“Bilmiyorum ne güzel bir kelime, herkes her şey bilirken bilmiyorum demek konfor sağlıyordu. Aslında bildiğim çok şey de yoktu ama şundan eminim ki bugün yapabileceğimizi yarın yapma imkanımız ve mecalimiz olmayabilir. Yarını düşünmek bizi o kadar çok yoruyor ki şuanın tadına varamayıp renklerin hayatımıza girmesine izin vermeden siyah beyaz yaşamayı tercih ediyoruz. Dünyanın tanıklık ettiği en dengesiz canlı olarak insan çoğu zaman yaptıklarını sorgularken hiçbir şey olmamış gibi davranmaya devam ediyordu. Farkındaydı aslında, çok düşünürse kafayı yiyebileceğini ki bu sebeptendi bazen artık kendini deliye atmaları. Neden hem bu kadar çok düşünüp hem de hiç düşünmüyorlardı? O kadar yanlış şeylere odaklanmışlardı ki doğruları öğrenmek istemiyorlardı çünkü doğrular canlarını yakacaktı ve belkide doğru davrandıklarında kimse onları kabul etmeyecekti. Aslında tam olarak kendilerini sevmiyorlardı ve kendilerini sevmedikleri için sevileceklerini düşünmüyorlardı. Bunları nereden mi biliyorum; bu özellikleri taşıyan en belirgin kişiyim ben de.

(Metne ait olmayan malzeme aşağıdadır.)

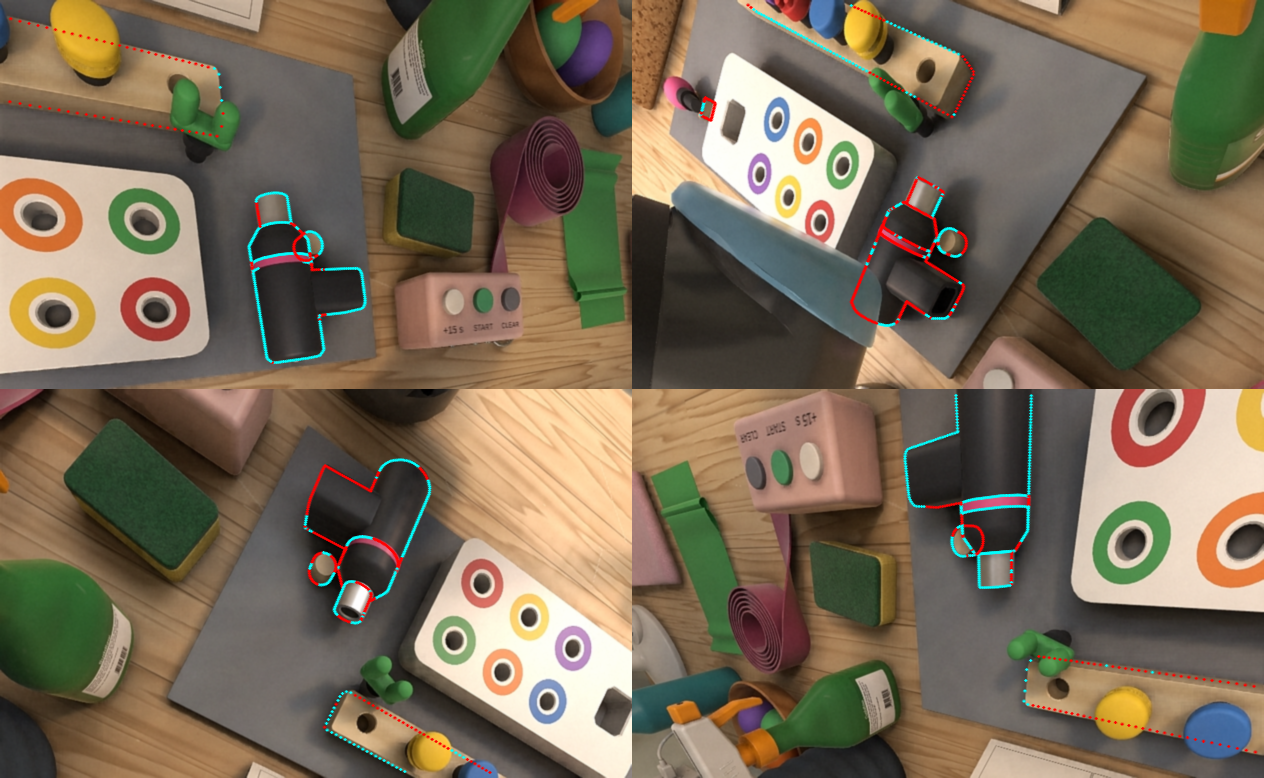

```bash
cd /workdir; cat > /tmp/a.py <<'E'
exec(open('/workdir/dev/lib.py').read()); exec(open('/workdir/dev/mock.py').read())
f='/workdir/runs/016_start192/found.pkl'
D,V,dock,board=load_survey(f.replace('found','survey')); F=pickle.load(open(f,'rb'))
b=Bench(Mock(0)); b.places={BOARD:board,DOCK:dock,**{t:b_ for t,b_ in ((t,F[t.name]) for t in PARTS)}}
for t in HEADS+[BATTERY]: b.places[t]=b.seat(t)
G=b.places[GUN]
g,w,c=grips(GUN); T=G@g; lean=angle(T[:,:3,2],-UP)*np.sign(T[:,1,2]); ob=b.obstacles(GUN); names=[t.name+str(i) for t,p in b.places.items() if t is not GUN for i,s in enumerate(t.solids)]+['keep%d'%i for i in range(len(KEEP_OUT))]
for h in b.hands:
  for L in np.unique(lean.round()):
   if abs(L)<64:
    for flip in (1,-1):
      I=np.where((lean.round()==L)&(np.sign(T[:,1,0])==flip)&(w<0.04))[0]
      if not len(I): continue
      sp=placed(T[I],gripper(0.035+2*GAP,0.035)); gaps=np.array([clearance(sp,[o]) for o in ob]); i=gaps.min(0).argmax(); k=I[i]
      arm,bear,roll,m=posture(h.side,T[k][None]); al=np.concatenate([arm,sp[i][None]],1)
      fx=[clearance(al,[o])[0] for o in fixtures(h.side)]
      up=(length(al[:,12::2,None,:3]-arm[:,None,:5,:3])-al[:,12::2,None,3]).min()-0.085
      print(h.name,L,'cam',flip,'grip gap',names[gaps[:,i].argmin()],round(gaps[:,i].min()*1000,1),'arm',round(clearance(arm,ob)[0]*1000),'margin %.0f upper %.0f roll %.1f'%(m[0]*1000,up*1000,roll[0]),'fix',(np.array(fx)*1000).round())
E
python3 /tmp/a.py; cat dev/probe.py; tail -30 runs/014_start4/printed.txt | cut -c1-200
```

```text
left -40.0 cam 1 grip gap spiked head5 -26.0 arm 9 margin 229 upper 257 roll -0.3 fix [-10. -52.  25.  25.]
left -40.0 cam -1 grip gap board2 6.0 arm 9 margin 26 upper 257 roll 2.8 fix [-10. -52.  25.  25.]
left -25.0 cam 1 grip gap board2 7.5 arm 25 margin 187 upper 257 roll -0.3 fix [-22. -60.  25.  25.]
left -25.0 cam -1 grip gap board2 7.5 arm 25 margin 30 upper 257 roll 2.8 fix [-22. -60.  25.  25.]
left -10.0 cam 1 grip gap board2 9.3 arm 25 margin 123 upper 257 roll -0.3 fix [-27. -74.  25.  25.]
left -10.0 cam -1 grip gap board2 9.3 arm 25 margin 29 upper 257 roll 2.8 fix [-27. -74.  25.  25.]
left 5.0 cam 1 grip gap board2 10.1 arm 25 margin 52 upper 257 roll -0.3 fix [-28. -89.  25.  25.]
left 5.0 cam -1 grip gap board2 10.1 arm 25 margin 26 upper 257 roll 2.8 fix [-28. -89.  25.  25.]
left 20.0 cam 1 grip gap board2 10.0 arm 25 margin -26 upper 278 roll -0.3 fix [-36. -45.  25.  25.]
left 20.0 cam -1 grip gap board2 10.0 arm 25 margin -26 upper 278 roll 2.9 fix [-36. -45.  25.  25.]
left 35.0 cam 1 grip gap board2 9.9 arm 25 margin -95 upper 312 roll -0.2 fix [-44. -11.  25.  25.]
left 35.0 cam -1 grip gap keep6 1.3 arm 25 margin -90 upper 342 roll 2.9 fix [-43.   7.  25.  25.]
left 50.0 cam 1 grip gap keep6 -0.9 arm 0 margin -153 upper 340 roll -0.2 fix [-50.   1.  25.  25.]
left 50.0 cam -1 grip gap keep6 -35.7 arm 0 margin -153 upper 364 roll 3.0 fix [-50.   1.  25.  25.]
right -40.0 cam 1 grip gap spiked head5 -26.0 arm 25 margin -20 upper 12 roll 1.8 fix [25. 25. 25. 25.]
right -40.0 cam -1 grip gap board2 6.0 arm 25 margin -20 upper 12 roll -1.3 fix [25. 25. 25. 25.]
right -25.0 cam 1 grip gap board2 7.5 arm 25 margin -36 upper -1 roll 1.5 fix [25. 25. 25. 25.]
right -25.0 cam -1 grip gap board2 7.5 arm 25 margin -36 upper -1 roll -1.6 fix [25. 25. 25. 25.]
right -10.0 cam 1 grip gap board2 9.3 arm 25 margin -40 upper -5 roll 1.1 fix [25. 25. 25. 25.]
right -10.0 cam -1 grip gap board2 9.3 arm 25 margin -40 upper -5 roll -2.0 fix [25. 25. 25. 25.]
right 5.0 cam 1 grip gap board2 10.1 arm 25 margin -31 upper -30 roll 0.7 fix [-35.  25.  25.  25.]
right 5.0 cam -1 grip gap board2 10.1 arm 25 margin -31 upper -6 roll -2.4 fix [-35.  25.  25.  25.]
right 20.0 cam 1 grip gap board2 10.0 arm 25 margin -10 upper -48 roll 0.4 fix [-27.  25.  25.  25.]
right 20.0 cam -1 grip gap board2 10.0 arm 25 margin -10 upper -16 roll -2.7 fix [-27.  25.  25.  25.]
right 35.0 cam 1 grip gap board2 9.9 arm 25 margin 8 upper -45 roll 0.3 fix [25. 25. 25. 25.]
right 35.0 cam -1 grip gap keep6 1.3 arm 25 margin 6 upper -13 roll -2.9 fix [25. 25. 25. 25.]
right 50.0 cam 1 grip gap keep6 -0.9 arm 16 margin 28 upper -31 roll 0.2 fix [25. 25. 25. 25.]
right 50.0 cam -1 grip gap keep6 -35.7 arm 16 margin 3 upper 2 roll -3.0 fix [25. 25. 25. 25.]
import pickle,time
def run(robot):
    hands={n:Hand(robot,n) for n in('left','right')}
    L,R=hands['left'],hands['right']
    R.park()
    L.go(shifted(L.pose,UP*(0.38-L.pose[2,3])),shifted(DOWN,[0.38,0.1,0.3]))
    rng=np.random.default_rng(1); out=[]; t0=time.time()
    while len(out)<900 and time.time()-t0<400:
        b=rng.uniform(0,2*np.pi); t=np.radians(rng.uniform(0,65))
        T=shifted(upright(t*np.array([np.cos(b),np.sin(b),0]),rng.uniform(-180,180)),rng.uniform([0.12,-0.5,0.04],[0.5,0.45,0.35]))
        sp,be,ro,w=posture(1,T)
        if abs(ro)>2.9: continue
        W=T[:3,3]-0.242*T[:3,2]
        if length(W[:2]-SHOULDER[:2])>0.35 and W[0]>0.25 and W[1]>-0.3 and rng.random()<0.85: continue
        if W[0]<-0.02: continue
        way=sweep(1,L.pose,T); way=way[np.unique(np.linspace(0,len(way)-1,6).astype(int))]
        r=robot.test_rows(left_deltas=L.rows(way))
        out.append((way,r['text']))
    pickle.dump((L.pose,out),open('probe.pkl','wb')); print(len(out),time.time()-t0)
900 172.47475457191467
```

Elim titriyor, karnım ağrıyor, midem bulanıyor… Bunlar neyin göstergesi? Hayatımda hiçbir sorun yok, hayalimdeki işte çalışıyorum, erkek arkadaşım beni çok seviyor ve ailemle bağlarım kuvvetli. Peki ben neden hâlâ bu kadar hasta hissediyorum? Beni gören daha ne istiyorsun diye soracaktır ancak ben ne istediğimi kendim bile bilmiyorum ki. Mutlu olmalıydım, işten eve döndüğümde erkek arkadaşımla buluşmanın heyecanını yaşamalıydım, belkide arada annemi görmeye gitmenin özlemini duymalıydım ama hissizim, karşımda felaket çıksa sakince izleyecek durumdayım. Yemek yemek bile insana bu kadar ağır gelir mi, yediğin hiçbir şeyin tat vermemesi, içtiğin suyun sanki içindeki toprağın emmesi gibi olması. Yaşıyor muyum diye arada ellerim vücudumu kontrol ediyor sonra hayal kırıklığına uğramış gibi yüzüm düşüyordu. Hayatımda her şey oldukça normalken böyle olmak çok saçma. Çıkmak istiyorum bu karanlıktan, tek istediğim belkide hiçbir şey. Belkide sadece hiçbir şey istemiyordum ve istemeliymiş gibi yapıyordum. Belkide mutlu değildim, sadece öyle davranıyordum.”
Psikolog Seda hastasını dinlerken bir an irkildi. Bunların aynısını kendisininde yaşadığını anladığı an bunu hastaya belli etmemek için soğuk bakışla önündeki deftere döndü. Bir şeyler not almalıydı ama kafası çok dağılmıştı.